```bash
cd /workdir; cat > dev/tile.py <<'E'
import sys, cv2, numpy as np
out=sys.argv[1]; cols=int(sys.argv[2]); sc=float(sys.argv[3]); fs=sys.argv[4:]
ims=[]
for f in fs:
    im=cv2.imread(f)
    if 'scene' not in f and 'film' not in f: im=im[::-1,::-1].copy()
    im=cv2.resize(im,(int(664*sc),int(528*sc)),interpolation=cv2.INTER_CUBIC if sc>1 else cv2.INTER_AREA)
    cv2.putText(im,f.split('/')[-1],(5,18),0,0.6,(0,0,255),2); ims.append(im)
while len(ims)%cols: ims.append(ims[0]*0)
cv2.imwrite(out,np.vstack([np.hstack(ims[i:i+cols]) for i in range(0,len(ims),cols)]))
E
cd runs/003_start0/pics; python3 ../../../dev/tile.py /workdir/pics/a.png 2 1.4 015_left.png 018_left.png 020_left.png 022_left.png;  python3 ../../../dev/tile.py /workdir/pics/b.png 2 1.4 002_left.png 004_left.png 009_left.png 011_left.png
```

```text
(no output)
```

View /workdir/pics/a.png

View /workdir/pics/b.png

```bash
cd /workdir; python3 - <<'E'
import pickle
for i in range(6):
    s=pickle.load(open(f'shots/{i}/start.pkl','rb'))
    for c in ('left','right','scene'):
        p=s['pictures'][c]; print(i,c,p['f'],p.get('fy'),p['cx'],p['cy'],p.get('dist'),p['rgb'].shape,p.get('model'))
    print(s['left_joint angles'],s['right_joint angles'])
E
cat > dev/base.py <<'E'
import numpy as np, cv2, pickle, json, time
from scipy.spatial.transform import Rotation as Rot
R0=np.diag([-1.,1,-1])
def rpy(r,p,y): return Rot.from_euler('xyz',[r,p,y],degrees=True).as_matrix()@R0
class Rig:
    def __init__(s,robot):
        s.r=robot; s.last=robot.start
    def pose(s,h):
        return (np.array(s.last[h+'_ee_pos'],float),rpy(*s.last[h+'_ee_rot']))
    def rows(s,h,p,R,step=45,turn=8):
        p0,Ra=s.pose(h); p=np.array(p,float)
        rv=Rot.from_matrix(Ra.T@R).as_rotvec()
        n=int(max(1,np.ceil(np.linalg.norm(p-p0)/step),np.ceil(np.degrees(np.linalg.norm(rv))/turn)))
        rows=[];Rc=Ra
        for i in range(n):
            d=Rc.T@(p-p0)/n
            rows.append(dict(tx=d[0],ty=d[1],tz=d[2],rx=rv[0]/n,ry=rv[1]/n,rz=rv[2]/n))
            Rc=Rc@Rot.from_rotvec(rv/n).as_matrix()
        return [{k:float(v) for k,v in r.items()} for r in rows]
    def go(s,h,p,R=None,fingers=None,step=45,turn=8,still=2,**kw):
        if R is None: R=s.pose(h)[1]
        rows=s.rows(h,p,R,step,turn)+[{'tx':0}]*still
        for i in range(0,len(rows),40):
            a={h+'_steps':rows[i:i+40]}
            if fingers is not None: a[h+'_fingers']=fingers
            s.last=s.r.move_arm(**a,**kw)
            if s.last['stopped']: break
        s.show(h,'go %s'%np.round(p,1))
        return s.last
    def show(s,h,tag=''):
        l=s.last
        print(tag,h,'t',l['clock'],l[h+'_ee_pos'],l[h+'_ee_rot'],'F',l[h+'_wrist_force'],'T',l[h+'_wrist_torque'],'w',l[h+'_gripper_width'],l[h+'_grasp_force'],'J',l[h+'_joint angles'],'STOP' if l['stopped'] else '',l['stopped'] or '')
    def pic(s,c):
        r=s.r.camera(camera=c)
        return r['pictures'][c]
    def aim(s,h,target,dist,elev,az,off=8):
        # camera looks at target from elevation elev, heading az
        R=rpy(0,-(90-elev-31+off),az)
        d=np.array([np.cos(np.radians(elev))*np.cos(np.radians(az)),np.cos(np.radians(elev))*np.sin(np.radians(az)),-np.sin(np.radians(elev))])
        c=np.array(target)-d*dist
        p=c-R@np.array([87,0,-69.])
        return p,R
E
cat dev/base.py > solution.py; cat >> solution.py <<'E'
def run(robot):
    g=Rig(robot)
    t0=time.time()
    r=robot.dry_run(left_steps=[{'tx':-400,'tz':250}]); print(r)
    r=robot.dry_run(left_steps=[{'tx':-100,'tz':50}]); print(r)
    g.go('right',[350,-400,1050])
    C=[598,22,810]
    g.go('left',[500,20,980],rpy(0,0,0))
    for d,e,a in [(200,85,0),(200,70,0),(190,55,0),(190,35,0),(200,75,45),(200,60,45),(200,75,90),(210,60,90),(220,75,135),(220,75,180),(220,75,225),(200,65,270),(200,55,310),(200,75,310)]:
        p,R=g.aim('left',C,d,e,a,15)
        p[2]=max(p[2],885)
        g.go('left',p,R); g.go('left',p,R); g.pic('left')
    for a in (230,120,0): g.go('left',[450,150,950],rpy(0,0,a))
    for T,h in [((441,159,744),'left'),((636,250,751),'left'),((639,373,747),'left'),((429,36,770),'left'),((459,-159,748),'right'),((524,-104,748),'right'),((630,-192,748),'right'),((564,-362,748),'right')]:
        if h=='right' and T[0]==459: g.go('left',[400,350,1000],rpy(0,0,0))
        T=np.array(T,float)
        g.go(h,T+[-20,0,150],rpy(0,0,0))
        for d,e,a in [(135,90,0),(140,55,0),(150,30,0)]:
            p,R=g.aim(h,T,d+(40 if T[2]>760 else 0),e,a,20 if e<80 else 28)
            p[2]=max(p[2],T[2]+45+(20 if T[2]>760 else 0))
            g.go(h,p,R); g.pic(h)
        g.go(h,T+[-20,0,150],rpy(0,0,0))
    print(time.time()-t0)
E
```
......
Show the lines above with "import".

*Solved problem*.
import sys, cv2, numpy as np
import pickle
import numpy as np, cv2, pickle, json, time
from scipy.spatial.transform import Rotation as Rot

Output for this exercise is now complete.